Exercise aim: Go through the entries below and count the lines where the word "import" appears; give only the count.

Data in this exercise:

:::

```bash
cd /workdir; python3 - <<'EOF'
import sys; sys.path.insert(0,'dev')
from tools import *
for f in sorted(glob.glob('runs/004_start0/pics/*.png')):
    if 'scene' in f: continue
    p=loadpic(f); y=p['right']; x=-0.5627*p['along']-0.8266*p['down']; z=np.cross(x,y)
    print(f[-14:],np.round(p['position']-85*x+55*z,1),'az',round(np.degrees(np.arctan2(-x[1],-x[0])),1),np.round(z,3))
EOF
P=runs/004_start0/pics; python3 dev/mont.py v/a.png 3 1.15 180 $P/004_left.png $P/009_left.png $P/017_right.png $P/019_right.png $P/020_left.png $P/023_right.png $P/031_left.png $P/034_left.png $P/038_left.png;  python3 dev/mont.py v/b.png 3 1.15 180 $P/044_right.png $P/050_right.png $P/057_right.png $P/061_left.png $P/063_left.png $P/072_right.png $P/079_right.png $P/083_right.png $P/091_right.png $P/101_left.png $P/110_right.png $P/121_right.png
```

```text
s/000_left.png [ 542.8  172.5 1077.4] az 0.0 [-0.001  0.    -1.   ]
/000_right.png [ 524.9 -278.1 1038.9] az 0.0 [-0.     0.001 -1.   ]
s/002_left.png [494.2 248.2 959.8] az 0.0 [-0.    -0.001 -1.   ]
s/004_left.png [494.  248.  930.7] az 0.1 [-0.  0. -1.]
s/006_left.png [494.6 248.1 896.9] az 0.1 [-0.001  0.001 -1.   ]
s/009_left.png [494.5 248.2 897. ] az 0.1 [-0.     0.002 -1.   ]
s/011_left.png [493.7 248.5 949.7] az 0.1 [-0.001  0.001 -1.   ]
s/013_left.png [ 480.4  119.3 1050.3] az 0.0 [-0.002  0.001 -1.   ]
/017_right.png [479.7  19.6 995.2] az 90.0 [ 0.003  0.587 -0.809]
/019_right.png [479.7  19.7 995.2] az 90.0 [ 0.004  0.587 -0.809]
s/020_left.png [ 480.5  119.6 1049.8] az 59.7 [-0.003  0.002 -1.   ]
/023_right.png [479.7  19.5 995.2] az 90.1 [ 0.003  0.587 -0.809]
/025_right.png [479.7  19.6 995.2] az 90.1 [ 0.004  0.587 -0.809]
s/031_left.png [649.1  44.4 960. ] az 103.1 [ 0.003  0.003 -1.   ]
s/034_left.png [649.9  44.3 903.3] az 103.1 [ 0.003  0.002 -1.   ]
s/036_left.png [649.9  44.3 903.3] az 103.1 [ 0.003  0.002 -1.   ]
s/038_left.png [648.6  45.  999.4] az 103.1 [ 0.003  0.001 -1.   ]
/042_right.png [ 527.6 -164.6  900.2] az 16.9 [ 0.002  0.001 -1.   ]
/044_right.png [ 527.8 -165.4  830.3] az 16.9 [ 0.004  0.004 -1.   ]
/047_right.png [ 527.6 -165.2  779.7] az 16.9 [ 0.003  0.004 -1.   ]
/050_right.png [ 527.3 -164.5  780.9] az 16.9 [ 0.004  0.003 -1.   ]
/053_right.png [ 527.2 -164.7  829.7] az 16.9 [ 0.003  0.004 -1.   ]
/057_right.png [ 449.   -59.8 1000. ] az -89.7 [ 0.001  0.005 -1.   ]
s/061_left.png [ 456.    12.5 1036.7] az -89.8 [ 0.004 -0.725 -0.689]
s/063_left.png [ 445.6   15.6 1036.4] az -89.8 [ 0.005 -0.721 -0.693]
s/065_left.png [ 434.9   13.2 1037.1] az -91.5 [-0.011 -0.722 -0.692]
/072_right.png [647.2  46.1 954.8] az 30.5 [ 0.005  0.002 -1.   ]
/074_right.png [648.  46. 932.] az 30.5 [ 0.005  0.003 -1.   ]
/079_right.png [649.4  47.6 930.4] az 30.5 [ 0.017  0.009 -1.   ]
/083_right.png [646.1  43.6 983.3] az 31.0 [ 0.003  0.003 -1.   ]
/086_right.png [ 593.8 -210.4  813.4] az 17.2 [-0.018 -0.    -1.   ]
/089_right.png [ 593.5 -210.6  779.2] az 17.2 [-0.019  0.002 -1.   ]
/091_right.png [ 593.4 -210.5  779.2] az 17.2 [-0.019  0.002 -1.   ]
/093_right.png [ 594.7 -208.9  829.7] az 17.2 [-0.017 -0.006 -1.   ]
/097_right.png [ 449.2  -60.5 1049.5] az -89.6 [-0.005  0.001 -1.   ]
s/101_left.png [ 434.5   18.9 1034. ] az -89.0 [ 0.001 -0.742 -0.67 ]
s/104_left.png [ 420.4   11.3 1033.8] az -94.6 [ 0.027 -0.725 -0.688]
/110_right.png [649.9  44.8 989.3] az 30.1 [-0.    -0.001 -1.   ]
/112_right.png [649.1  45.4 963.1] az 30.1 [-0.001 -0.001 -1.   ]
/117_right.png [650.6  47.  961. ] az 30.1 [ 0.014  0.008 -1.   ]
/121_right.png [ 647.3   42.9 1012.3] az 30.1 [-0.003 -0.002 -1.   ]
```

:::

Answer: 2